In this essentially fresh, unhackneyed retelling of the colorful, tragic love story, after Prosper Mérimée's novella, the action unfolds within concentric or overlapping semi-circles of brick, in ruins, with archways cut into them that allow for views beyond the immediate playing areas. The action is updated by a century, to the Spanish Civil War era, with no appreciable harm to the opera's integrity. Bizet's thrice-familiar score, with the unfortunate, syrupy recitatives by Ernest Guiraud intact, is treated to a lively realization, guided by Canadian newcomer Yannick Nézet-Séguin. Most cast members are also new to their roles here.

Latvian mezzo-soprano Elīna Garanča is the fresh, full-voiced, and ever-vibrant new Carmen. She is rightly the focus of our attention from the time she emerges from the lower level of the unseen cigarette factory, soaking her feet in a bucket and spitting out pieces of an apple, as she sumptuously sings the Habanera. All eyes are on her, except, of course, those of Roberto Alagna, returning to the role of the corporal, Don José, so she zeroes in on him, singing directly to him, until he turns to face her, making her set her sights on his captain, Zuniga (Keith Miller), instead. When she throws the fateful cassia flower at José, he is forced to kneel before her to retrieve it.

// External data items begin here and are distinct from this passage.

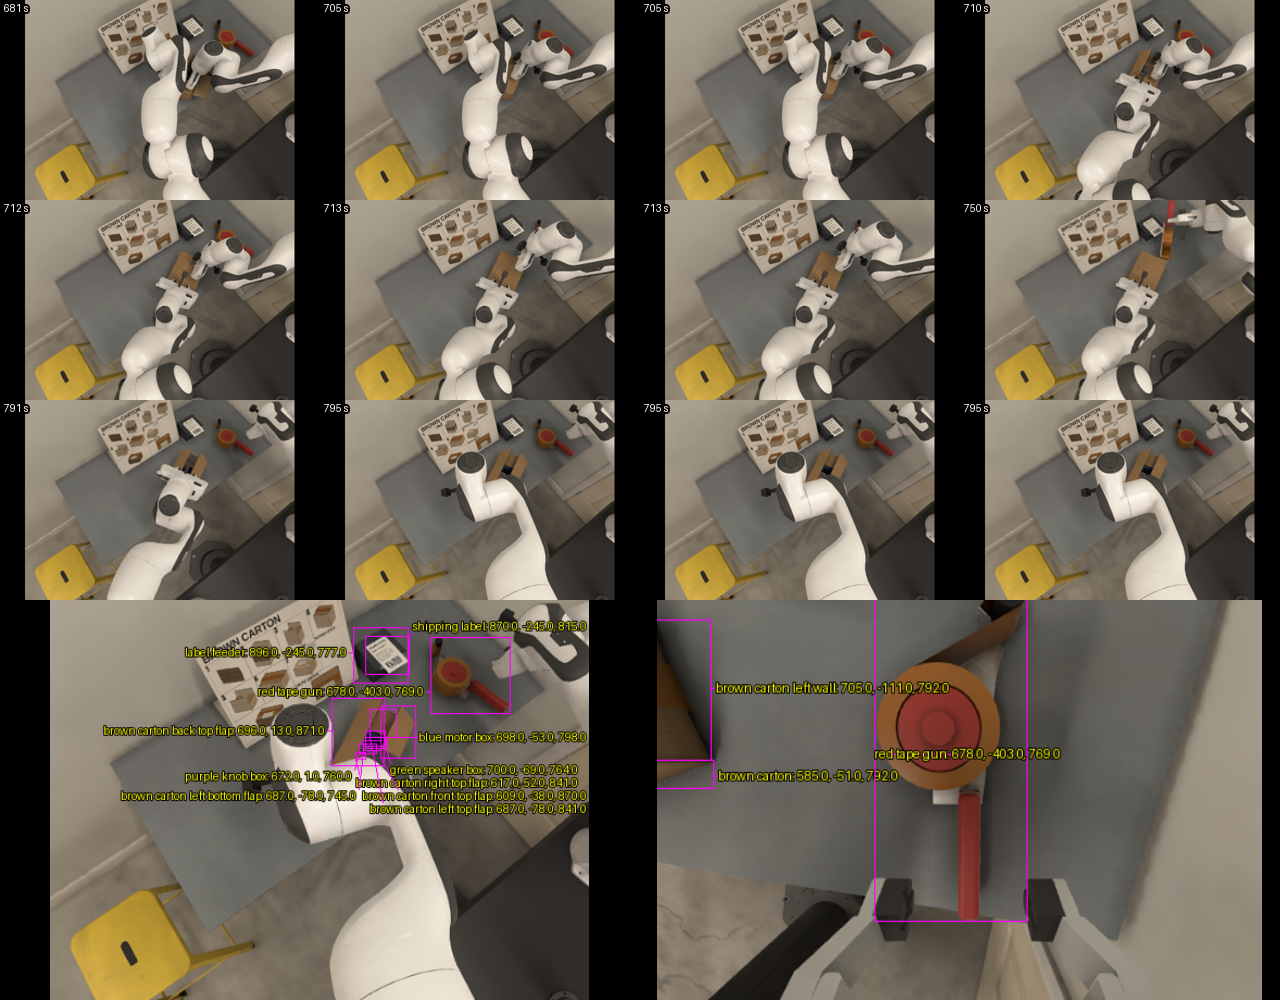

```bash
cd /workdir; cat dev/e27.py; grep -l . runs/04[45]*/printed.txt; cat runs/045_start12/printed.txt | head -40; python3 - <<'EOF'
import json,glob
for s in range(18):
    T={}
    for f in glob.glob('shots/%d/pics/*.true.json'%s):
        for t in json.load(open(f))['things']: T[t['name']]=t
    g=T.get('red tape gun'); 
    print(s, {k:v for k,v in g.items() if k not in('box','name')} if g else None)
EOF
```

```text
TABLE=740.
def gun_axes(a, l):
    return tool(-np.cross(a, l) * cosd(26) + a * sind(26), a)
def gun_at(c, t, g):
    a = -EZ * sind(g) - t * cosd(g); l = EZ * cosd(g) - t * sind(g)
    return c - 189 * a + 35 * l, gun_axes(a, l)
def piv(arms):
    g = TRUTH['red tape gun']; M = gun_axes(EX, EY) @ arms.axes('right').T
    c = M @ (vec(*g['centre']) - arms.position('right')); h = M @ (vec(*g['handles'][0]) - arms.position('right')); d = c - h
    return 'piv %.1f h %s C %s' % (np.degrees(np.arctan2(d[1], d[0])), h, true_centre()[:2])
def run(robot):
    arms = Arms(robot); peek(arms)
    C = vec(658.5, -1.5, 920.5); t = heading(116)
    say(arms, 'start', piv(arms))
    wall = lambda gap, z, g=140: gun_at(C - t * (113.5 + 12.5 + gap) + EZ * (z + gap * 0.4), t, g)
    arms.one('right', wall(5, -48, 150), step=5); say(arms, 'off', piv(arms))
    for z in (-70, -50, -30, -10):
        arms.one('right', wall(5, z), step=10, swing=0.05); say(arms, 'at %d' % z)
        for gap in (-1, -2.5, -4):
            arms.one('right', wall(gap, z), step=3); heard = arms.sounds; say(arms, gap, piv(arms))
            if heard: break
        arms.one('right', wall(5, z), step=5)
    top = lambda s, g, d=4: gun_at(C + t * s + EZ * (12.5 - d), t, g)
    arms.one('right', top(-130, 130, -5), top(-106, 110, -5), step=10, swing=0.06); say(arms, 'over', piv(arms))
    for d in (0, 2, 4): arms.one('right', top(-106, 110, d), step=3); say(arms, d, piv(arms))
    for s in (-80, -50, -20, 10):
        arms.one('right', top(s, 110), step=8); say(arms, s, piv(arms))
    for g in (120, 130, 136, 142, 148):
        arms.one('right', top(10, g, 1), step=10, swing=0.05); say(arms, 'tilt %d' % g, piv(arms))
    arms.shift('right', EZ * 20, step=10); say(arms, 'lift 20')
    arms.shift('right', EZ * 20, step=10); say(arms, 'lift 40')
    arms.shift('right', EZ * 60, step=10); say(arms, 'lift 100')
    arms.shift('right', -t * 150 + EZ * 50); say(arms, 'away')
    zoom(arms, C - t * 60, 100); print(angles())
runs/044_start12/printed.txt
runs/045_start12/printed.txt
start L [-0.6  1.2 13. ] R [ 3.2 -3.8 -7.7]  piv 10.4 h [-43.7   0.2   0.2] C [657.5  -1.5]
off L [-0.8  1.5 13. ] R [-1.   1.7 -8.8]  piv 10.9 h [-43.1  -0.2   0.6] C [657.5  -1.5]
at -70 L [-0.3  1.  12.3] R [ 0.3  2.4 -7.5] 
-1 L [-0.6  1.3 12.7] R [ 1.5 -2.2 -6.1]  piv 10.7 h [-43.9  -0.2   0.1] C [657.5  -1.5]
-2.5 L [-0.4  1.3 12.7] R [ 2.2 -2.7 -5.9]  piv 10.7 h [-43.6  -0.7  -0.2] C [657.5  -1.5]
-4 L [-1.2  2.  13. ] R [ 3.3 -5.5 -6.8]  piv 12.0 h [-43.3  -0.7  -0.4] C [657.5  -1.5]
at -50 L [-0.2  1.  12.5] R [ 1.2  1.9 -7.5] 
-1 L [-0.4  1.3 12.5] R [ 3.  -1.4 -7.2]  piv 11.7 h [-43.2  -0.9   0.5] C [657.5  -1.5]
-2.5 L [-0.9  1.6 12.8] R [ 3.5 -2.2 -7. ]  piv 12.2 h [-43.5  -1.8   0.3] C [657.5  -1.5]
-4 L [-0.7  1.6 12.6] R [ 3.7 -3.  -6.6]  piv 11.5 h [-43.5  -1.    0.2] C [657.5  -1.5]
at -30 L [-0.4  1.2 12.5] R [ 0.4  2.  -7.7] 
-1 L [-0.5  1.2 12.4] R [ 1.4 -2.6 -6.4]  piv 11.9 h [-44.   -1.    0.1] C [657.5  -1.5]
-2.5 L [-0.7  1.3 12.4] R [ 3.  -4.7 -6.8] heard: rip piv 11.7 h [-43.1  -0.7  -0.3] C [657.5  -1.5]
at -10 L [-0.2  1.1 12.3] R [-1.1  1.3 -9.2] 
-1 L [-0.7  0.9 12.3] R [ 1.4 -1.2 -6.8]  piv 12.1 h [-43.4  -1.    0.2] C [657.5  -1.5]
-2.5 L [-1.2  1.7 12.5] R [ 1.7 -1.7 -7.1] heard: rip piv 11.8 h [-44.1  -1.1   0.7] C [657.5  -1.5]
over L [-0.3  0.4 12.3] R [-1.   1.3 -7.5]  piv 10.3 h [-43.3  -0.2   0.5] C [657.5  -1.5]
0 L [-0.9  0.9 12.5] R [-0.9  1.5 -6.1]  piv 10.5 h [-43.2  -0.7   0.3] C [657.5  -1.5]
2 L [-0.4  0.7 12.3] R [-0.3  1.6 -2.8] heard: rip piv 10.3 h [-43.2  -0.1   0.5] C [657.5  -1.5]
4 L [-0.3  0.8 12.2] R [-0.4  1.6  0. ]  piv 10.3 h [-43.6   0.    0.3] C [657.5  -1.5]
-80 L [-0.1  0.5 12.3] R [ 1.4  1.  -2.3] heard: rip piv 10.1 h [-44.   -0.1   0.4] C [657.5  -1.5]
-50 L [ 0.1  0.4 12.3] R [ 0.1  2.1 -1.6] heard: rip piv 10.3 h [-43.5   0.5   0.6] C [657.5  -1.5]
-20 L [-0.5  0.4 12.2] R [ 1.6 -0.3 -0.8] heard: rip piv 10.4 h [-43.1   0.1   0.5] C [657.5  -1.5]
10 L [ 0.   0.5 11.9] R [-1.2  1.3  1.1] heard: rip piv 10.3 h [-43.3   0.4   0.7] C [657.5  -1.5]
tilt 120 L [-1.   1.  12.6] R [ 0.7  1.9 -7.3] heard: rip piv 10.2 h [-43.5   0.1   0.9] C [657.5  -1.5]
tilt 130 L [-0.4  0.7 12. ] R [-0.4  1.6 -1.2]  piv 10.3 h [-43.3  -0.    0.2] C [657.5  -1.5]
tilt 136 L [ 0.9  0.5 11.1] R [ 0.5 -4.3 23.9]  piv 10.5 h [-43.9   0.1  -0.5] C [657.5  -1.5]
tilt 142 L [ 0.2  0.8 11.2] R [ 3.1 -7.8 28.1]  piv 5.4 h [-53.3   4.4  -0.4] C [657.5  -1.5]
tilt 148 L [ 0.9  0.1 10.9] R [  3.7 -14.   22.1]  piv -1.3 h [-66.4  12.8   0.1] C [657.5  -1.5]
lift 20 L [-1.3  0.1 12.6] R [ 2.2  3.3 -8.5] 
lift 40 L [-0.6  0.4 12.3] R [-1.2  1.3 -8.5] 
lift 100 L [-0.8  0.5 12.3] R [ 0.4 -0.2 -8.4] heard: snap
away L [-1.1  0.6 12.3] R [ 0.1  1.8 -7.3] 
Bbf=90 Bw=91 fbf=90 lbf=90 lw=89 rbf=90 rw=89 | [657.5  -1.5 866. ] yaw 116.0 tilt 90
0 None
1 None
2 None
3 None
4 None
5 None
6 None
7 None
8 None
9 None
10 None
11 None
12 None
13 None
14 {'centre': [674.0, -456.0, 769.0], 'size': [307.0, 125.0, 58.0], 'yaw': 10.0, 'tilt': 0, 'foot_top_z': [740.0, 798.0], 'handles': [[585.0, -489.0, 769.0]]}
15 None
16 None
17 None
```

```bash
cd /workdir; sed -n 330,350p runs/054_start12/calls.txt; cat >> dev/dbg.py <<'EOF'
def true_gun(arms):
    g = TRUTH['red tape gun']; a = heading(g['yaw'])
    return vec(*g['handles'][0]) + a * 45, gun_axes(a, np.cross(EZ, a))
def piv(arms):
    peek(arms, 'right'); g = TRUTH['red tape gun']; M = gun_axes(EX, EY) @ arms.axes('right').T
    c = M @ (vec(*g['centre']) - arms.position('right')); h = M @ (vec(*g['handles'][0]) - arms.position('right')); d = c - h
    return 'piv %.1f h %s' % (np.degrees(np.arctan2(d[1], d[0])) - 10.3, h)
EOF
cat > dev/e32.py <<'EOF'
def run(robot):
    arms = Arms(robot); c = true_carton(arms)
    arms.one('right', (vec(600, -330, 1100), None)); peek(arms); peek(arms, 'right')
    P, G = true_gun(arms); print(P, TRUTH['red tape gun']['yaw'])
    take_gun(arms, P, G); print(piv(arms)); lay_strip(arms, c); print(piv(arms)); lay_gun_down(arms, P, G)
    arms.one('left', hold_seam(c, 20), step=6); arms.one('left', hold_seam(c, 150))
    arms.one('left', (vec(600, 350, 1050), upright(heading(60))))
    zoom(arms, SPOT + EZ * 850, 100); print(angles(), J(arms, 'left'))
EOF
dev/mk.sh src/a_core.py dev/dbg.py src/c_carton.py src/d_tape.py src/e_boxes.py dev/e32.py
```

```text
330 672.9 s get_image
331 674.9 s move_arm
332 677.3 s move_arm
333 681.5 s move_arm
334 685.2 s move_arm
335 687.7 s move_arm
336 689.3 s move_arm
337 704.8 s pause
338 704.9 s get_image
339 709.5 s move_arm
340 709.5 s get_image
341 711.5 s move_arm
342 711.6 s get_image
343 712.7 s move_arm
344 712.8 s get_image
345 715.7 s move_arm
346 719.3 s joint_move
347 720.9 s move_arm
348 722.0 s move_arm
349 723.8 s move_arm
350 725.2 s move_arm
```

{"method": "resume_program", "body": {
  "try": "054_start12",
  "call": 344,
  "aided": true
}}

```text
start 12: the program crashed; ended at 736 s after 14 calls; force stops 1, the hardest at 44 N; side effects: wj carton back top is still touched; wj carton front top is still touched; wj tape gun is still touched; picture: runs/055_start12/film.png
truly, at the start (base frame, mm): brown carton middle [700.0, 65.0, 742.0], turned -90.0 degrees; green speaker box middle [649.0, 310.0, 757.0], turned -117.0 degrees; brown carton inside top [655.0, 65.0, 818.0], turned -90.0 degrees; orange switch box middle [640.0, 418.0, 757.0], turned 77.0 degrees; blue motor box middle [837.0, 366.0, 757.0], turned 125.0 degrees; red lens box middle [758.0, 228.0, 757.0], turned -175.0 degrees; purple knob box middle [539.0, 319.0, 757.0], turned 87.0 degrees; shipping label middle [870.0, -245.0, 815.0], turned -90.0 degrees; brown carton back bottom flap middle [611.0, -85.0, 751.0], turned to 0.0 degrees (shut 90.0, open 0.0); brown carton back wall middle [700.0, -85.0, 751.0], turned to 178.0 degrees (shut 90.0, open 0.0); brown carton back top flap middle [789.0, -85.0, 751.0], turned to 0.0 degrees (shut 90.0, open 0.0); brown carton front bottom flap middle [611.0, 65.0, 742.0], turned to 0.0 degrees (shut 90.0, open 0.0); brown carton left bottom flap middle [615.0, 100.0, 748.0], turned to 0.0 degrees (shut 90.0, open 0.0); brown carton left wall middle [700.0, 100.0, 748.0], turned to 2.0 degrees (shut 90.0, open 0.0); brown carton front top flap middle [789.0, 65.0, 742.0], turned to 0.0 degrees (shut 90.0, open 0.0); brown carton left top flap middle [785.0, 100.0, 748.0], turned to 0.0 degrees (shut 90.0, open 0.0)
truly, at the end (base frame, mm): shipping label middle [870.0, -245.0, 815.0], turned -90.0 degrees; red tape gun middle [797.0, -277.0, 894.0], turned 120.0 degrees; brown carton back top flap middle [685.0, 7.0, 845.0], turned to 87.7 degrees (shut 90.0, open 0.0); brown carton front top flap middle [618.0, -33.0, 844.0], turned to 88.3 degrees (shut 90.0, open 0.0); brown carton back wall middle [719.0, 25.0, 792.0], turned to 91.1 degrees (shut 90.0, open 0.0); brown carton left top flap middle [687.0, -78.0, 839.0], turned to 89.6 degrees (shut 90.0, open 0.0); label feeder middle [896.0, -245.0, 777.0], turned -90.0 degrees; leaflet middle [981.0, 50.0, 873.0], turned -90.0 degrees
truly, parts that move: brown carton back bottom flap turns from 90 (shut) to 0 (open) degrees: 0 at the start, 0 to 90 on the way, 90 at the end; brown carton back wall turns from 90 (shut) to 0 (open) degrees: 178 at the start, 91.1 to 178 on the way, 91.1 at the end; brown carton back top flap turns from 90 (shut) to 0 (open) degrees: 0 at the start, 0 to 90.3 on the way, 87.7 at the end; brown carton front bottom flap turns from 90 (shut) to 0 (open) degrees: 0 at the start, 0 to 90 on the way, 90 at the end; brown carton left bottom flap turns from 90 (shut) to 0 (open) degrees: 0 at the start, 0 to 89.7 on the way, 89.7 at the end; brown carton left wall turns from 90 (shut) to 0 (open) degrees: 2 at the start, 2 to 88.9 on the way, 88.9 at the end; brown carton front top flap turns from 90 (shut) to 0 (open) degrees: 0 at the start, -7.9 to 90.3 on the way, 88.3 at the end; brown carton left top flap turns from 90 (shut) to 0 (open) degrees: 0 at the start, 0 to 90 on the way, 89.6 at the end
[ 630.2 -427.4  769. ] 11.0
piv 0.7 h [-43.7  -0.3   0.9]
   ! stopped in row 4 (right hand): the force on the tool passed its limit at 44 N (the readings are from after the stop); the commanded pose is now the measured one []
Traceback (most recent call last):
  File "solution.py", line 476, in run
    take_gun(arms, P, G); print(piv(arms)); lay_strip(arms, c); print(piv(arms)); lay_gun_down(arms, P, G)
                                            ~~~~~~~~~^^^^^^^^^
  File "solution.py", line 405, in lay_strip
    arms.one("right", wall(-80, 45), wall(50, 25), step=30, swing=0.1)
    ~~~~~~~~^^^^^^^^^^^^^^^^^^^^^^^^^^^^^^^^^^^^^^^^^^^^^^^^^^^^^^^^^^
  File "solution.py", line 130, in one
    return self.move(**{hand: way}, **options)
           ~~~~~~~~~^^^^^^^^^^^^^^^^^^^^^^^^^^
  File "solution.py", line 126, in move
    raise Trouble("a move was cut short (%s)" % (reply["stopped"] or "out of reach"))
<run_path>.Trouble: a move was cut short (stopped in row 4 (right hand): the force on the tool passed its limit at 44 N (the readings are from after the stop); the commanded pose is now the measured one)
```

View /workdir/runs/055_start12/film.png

When Micaëla (Barbara Frittoli, returning to role of her 1995 Met debut) enters the fenced-in quarters of the horny soldiers, in the first scene, we fear that she risks being raped. When Carmen, under arrest, comes into the same 'cage,' it is not she who is in danger. In her bright Séguedille, complete with interpolated high note introducing the repeat of its A section, Garanča controls the rope ostensibly meant to hold her captive, wielding it like a lasso, as she holds José in place with her bloodied leg-showing that she did not come out unscathed from her scuffle with her co-worker, Manuelita-and they end up in an embrace. As the leader, with the rope, in lieu of the led, she pushes Zuniga down and makes her escape from José and hides, laughing, behind a column, eluding the soldiers.

At Lillas Pastia's tavern-its walls adorned with bulls' horns with matadors' capes hanging from them, looking, at first glance, like pagan idols- a troupe of Spanish dancers, and Elizabeth Caballero and Sandra Piques Eddy, as Carmen's friends, Frasquita and Mercédès, assist Garanča in making the Chanson bohème, at the start of Act Two, into a show-stopping production number. Having captured the hearts of Zuniga, his fellow officer Morales (Trevor Scheunemann), and the toreador Escamillo (Mariusz Kwiecien) in succession, Garanča's Carmen becomes an unbridled fury when José, still the dutiful soldier, would abandon her after she has danced for him alone, and she kicks him and throws pieces of his uniform at him. When they are locked in embrace, on the floor, once again, it is she, significantly, who is on top.

Sometime between the end of Act Two, when Carmen savors José's becoming an outlaw and joining the band of smugglers, and the beginning of Act Three, in an icy mountain pass, the semi-circles describing a natural amphitheater, Carmen has clearly tired of him. Garanča proves commanding even when sitting stock still, brooding, and employing the lowest reaches of and darkest colors in her voice, in the card scene. When Micaëla comes to the smuggler's lair to bring José home to his dying mother, Garanča makes it plain that she now finds her erstwhile lover risible.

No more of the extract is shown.